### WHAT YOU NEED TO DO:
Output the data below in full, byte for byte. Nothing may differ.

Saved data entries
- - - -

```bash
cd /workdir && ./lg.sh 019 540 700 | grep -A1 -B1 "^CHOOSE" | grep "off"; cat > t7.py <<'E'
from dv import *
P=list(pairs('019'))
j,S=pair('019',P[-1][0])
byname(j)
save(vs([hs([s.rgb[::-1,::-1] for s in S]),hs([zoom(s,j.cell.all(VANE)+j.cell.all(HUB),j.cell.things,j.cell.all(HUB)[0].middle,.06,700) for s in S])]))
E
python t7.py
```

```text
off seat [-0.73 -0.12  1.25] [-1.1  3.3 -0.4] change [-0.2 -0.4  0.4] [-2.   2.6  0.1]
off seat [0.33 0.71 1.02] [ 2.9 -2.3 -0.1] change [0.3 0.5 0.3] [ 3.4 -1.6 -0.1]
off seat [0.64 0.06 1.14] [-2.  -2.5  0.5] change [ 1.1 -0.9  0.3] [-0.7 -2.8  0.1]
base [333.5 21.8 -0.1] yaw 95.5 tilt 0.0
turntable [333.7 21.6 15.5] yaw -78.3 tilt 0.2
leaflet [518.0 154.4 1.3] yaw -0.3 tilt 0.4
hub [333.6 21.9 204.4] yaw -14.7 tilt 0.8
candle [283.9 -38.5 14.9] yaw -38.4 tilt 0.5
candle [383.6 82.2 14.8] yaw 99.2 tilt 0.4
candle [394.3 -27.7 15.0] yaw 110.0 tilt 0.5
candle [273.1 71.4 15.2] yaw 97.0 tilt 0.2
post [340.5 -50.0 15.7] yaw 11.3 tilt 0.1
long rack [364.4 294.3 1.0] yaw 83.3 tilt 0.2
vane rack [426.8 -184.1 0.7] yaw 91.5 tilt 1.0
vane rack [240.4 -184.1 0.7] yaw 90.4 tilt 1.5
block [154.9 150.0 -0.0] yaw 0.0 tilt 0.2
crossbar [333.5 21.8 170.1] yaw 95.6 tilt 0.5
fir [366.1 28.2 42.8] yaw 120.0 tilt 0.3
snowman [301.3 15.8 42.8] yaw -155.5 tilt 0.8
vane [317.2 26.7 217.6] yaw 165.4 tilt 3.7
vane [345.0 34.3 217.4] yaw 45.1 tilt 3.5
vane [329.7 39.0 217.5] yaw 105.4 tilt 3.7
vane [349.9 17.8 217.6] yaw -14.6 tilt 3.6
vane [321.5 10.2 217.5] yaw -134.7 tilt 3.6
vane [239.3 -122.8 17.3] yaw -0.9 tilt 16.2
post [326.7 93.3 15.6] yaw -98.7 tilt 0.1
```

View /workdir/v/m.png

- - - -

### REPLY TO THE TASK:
```bash
cd /workdir && ./lg.sh 019 540 700 | grep -A1 -B1 "^CHOOSE" | grep "off"; cat > t7.py <<'E'
from dv import *
P=list(pairs('019'))
j,S=pair('019',P[-1][0])
byname(j)
save(vs([hs([s.rgb[::-1,::-1] for s in S]),hs([zoom(s,j.cell.all(VANE)+j.cell.all(HUB),j.cell.things,j.cell.all(HUB)[0].middle,.06,700) for s in S])]))
E
python t7.py
```

```text
off seat [-0.73 -0.12  1.25] [-1.1  3.3 -0.4] change [-0.2 -0.4  0.4] [-2.   2.6  0.1]
off seat [0.33 0.71 1.02] [ 2.9 -2.3 -0.1] change [0.3 0.5 0.3] [ 3.4 -1.6 -0.1]
off seat [0.64 0.06 1.14] [-2.  -2.5  0.5] change [ 1.1 -0.9  0.3] [-0.7 -2.8  0.1]
base [333.5 21.8 -0.1] yaw 95.5 tilt 0.0
turntable [333.7 21.6 15.5] yaw -78.3 tilt 0.2
leaflet [518.0 154.4 1.3] yaw -0.3 tilt 0.4
hub [333.6 21.9 204.4] yaw -14.7 tilt 0.8
candle [283.9 -38.5 14.9] yaw -38.4 tilt 0.5
candle [383.6 82.2 14.8] yaw 99.2 tilt 0.4
candle [394.3 -27.7 15.0] yaw 110.0 tilt 0.5
candle [273.1 71.4 15.2] yaw 97.0 tilt 0.2
post [340.5 -50.0 15.7] yaw 11.3 tilt 0.1
long rack [364.4 294.3 1.0] yaw 83.3 tilt 0.2
vane rack [426.8 -184.1 0.7] yaw 91.5 tilt 1.0
vane rack [240.4 -184.1 0.7] yaw 90.4 tilt 1.5
block [154.9 150.0 -0.0] yaw 0.0 tilt 0.2
crossbar [333.5 21.8 170.1] yaw 95.6 tilt 0.5
fir [366.1 28.2 42.8] yaw 120.0 tilt 0.3
snowman [301.3 15.8 42.8] yaw -155.5 tilt 0.8
vane [317.2 26.7 217.6] yaw 165.4 tilt 3.7
vane [345.0 34.3 217.4] yaw 45.1 tilt 3.5
vane [329.7 39.0 217.5] yaw 105.4 tilt 3.7
vane [349.9 17.8 217.6] yaw -14.6 tilt 3.6
vane [321.5 10.2 217.5] yaw -134.7 tilt 3.6
vane [239.3 -122.8 17.3] yaw -0.9 tilt 16.2
post [326.7 93.3 15.6] yaw -98.7 tilt 0.1
```

View /workdir/v/m.png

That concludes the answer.